Ga describes her composition process for Quarries and the way interstitial fragments synthesize into the form of the work:
Quarries was composed by sifting through conversations, written correspondences, literary sources and hearsay. These various ways of transmitting knowledge were transformed into a text meant to be spoken—but not in the flowing style of everyday speech. It’s a staccato process of chipping away at sentences. I arranged Quarries as a series of parenthesis gathering around stories that can’t really be told: the life events leading up to my brother’s paralysis; the photographer who won’t reveal why her book is a (still) painful chapter in her life; a sliver of knowledge of our prehistoric ancestors extracted from the faintest mark of a pre-human hand; the untold stories and conditions of the laborers that paved Lisbon’s streets. How do conceptions of linear progress petrify certain values in history-telling, scientific enquiries, evolutionary theories—even in our assessment of our relationships to others? In Quarries, knowledge is forgotten and rediscovered—or on the verge of disappearance. We are presented with the frightening implications of progress-driven time: the fly treading a ball in a neuroscience lab; the prison camps designed to eradicate communism; the use-value of agile human hands. Yet the cracks of resistance to this progression are abundant.

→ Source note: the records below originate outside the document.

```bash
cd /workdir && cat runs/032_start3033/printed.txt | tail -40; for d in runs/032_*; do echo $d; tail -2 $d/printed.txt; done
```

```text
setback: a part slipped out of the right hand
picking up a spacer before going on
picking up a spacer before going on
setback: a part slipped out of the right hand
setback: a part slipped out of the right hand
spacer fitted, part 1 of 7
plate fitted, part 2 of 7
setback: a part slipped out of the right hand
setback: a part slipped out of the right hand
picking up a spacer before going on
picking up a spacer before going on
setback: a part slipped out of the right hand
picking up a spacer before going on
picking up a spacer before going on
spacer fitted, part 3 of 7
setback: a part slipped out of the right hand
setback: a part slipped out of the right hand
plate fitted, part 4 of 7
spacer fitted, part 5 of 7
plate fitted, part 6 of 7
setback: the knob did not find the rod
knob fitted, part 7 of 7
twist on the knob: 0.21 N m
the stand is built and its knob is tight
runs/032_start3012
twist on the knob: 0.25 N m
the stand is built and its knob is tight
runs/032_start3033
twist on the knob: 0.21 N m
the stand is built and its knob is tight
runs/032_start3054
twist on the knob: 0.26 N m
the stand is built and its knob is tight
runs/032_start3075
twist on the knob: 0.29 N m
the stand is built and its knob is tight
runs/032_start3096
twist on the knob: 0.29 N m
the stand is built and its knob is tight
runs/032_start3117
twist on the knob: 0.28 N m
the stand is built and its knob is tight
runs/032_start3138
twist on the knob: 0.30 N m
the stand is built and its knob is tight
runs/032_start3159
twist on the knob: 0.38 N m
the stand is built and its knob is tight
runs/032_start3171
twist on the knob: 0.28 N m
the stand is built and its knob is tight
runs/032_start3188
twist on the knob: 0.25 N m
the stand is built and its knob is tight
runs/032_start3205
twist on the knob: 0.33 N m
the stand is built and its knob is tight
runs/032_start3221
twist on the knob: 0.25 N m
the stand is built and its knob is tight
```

Quarries was commissioned for the exhibition Fata Morgana at Jeu de Paume, Paris with support from Les Amis du Jeu de Paume; the Swedish Arts Council and the Luso-American Foundation + AIR 351, Portugal.
Ellie Ga (b. 1976, New York) lives and works in Stockholm. Ga is a recipient of a 2022 Guggenheim Fellowship in Film and Video. Her work Gyres was commissioned for the 2019 Whitney Biennial. Recent museum solo exhibitions include Gyres, And Other Driftings, The Foreman Art Gallery of Bishop’s University, Québec, Canada; The Fortunetellers, Frac Franche Comté, Besonçon, France; Square, Octagon, Circle, Le Grand Café Centre d’Art Contemporain, Saint-Nazaire, France; Pharos, M-Museum, Leuven, Belgium; It Was Restored Again, Albright-Knox Art Gallery, Buffalo, New York; Square, Octagon, Circle, Grand Arts, Kansas City, Missouri. Solo exhibitions at Bureau include Strophe, A Turning, 2017; Four Thousand Blocks, 2014; and This Was Later On, 2011. Her work has been included in group exhibitions at the Jeu de Paume, Paris; Storm King Art Center, New Windsor, New York; The Guggenheim Museum, New York; the Louisiana Museum of Modern Art, Humlebæk, Denmark; and the New Museum, New York. Her work is in the permanent collections of the Albright-Knox Art Gallery, Buffalo, New York; Fondation Galeries Lafayette, Paris, France; FRAC Franche-Comté, Besonçon, France; The Fluentum Collection, Berlin, Germany; Hessel Museum of Art, Annandale-On-Hudson, New York; Moderna Museet, Stockholm, Sweden; Solomon R. Guggenheim Museum, New York; and the Whitney Museum of American Art, New York.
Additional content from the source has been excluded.